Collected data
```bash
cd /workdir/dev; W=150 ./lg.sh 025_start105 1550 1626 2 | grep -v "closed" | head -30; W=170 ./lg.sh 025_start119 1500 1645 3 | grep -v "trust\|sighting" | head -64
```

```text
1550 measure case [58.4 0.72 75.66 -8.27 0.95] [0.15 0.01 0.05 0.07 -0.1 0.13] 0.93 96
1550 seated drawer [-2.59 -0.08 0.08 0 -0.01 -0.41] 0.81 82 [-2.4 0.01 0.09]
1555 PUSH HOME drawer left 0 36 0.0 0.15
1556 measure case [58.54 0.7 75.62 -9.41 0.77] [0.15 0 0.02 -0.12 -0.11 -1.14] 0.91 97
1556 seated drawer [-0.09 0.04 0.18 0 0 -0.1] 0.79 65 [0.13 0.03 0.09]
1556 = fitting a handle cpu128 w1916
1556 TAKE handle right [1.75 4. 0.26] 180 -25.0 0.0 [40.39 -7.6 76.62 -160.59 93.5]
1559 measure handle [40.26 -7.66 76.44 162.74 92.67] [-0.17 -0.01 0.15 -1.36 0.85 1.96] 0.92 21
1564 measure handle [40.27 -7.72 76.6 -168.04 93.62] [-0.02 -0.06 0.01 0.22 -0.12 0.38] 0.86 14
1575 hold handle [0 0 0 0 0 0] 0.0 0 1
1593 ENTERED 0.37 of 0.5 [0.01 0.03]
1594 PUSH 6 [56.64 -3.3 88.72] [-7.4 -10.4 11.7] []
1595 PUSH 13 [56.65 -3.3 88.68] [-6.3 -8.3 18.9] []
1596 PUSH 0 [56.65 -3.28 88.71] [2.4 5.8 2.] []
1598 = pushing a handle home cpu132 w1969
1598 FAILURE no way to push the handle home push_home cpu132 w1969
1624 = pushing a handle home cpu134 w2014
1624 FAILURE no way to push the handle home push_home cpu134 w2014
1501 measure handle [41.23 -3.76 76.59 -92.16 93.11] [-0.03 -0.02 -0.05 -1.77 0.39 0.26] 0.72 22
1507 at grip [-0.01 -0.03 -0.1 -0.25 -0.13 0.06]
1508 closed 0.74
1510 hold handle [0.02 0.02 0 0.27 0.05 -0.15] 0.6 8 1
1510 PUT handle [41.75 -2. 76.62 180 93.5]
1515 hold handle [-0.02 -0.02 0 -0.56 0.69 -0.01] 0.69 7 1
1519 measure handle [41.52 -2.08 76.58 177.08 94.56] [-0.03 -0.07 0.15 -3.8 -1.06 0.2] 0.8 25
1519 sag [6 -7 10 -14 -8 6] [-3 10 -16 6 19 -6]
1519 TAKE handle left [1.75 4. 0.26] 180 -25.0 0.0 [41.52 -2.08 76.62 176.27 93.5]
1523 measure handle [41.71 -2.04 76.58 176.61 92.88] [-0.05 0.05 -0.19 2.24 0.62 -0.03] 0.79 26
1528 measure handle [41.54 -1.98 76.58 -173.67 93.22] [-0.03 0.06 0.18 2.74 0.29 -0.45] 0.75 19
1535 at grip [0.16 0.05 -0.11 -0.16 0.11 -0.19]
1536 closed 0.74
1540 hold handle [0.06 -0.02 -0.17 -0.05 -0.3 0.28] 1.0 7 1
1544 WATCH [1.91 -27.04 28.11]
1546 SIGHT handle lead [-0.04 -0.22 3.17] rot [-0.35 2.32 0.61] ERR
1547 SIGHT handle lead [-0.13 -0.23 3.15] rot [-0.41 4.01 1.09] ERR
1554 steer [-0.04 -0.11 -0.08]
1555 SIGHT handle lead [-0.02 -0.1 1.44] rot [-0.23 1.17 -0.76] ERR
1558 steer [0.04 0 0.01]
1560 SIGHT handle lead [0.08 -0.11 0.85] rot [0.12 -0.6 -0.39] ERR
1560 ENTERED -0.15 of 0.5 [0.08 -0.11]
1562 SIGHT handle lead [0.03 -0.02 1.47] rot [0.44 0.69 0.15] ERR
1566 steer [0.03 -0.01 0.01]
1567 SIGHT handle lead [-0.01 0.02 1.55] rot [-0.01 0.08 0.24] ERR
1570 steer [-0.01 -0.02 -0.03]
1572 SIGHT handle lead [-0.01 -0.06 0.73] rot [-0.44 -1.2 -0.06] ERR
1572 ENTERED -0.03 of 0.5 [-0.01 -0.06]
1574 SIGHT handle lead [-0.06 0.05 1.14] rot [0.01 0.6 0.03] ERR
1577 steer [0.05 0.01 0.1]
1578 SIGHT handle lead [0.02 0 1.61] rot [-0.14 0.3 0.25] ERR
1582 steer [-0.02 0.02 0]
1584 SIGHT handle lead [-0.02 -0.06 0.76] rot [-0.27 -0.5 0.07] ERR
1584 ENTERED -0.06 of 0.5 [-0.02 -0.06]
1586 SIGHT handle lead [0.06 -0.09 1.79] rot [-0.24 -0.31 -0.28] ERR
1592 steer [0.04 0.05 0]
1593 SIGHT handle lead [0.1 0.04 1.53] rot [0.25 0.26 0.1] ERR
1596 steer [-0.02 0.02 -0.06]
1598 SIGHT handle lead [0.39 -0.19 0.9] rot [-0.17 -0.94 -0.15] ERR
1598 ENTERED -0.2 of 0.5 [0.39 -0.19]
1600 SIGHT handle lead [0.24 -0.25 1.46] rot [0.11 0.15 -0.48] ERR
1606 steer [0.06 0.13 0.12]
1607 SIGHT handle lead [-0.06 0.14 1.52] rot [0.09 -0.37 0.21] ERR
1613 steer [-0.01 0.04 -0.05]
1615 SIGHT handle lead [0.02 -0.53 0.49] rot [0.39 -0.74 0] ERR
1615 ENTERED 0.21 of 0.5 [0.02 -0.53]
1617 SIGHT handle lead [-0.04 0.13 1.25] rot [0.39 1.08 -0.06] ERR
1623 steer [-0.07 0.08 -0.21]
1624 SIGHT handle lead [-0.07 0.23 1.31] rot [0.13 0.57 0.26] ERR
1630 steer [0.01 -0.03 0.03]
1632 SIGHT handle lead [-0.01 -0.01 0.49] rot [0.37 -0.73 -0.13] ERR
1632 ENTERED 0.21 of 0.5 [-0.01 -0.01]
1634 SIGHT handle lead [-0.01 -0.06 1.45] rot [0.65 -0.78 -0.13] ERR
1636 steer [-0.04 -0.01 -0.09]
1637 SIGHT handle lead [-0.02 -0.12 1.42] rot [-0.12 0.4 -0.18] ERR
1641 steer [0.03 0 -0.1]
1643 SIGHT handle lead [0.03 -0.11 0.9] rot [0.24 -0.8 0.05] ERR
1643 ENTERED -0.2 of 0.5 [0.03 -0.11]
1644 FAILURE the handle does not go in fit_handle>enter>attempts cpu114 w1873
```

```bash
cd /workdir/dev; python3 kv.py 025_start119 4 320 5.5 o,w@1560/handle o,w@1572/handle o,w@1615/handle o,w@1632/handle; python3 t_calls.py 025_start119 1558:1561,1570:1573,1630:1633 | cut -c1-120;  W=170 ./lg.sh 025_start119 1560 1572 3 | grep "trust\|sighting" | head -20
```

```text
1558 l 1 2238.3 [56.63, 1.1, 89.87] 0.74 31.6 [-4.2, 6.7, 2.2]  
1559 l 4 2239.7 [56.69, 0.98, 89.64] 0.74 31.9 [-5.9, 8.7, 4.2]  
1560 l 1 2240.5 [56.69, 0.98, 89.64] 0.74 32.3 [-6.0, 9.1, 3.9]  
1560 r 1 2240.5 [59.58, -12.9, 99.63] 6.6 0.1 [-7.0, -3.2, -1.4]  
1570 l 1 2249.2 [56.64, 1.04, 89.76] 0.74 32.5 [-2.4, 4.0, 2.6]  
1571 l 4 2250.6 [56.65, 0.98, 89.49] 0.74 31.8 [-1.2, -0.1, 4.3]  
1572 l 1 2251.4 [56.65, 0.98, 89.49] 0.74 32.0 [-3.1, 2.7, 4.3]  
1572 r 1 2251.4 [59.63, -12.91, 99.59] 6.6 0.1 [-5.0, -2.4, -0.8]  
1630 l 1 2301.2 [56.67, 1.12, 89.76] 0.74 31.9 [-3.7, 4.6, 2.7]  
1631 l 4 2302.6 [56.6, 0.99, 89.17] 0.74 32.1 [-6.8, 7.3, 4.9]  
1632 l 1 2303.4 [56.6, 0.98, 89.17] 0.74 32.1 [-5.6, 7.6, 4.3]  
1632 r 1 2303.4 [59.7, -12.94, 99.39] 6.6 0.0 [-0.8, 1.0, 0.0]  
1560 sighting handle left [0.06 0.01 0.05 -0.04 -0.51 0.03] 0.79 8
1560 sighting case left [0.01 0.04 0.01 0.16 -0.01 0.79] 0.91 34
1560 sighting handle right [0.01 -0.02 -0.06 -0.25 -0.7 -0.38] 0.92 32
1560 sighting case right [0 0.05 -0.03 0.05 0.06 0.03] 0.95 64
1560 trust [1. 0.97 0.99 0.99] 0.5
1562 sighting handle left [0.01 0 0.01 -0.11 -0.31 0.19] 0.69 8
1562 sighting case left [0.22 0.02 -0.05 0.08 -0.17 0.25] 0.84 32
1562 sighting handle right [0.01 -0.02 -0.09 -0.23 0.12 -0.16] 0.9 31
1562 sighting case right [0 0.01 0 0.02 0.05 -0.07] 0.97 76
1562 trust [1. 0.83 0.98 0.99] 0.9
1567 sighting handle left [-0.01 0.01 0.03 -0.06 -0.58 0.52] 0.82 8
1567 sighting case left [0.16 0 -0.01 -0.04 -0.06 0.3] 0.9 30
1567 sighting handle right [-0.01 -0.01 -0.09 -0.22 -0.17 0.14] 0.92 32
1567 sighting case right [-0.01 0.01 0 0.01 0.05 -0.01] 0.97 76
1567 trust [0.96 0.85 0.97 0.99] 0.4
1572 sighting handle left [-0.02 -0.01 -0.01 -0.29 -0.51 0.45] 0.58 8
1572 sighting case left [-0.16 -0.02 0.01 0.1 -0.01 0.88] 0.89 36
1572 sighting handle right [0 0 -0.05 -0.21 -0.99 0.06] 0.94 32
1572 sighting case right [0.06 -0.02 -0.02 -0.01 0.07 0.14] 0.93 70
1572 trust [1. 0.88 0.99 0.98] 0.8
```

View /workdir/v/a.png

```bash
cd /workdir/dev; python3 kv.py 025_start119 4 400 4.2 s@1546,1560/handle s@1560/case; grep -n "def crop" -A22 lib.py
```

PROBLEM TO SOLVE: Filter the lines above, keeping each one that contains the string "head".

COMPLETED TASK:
cd /workdir/dev; W=150 ./lg.sh 025_start105 1550 1626 2 | grep -v "closed" | head -30; W=170 ./lg.sh 025_start119 1500 1645 3 | grep -v "trust\|sighting" | head -64
cd /workdir/dev; python3 kv.py 025_start119 4 320 5.5 o,w@1560/handle o,w@1572/handle o,w@1615/handle o,w@1632/handle; python3 t_calls.py 025_start119 1558:1561,1570:1573,1630:1633 | cut -c1-120;  W=170 ./lg.sh 025_start119 1560 1572 3 | grep "trust\|sighting" | head -20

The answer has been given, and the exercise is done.